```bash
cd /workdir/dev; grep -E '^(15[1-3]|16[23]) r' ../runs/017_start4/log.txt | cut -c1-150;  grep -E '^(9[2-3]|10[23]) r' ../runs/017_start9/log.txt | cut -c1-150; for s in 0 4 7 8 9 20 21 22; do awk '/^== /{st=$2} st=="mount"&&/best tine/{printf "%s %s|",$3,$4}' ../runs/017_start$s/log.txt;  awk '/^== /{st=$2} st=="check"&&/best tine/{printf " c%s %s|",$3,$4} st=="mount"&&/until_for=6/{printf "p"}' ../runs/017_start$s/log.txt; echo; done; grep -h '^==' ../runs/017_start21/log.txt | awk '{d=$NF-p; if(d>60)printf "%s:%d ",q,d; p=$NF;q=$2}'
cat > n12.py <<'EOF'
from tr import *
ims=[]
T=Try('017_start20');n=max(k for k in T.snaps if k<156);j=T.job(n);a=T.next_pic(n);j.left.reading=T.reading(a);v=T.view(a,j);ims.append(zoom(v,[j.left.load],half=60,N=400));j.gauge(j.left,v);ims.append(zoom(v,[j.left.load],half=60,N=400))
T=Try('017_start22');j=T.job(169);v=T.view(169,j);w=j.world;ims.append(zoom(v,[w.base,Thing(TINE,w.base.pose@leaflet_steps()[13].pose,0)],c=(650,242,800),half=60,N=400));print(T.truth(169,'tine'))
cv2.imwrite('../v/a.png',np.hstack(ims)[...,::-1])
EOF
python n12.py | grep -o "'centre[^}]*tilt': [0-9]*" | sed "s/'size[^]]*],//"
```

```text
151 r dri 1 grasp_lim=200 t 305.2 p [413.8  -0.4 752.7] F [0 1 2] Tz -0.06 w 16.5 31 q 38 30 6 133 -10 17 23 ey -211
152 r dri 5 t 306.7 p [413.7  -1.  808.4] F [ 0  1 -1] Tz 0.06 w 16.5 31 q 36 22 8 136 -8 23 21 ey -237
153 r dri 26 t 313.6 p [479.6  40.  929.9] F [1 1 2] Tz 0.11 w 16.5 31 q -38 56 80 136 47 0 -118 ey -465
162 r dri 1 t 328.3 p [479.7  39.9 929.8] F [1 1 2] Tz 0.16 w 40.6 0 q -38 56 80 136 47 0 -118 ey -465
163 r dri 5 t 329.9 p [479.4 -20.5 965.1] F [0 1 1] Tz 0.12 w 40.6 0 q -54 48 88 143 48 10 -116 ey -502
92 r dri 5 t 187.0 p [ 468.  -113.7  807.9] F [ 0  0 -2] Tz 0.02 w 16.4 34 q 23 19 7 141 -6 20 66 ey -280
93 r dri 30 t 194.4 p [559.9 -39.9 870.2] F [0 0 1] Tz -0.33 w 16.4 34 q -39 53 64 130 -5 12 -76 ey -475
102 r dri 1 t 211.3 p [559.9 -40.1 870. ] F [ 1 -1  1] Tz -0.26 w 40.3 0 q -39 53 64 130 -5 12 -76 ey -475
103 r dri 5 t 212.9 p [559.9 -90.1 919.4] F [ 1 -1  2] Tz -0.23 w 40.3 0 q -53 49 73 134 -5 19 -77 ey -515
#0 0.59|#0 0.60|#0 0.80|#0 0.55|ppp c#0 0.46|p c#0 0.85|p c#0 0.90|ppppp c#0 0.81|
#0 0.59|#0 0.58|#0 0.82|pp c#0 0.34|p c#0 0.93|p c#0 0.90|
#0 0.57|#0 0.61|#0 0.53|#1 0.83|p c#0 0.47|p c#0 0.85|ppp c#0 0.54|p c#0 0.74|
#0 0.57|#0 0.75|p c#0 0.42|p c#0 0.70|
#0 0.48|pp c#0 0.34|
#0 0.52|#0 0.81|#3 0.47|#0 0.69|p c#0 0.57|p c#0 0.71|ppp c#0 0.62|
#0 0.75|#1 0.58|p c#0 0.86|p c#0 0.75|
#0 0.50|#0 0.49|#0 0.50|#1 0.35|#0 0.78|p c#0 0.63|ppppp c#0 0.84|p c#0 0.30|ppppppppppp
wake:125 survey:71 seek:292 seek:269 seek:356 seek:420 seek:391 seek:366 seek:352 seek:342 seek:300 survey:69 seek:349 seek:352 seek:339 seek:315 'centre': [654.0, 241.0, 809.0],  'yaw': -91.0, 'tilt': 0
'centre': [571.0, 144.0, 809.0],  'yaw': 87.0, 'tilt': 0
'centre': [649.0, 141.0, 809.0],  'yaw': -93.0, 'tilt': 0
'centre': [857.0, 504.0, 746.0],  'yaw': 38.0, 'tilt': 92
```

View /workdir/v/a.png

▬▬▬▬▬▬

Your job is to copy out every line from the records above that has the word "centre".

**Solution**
python n12.py | grep -o "'centre[^}]*tilt': [0-9]*" | sed "s/'size[^]]*],//"
wake:125 survey:71 seek:292 seek:269 seek:356 seek:420 seek:391 seek:366 seek:352 seek:342 seek:300 survey:69 seek:349 seek:352 seek:339 seek:315 'centre': [654.0, 241.0, 809.0],  'yaw': -91.0, 'tilt': 0
'centre': [571.0, 144.0, 809.0],  'yaw': 87.0, 'tilt': 0
'centre': [649.0, 141.0, 809.0],  'yaw': -93.0, 'tilt': 0
'centre': [857.0, 504.0, 746.0],  'yaw': 38.0, 'tilt': 92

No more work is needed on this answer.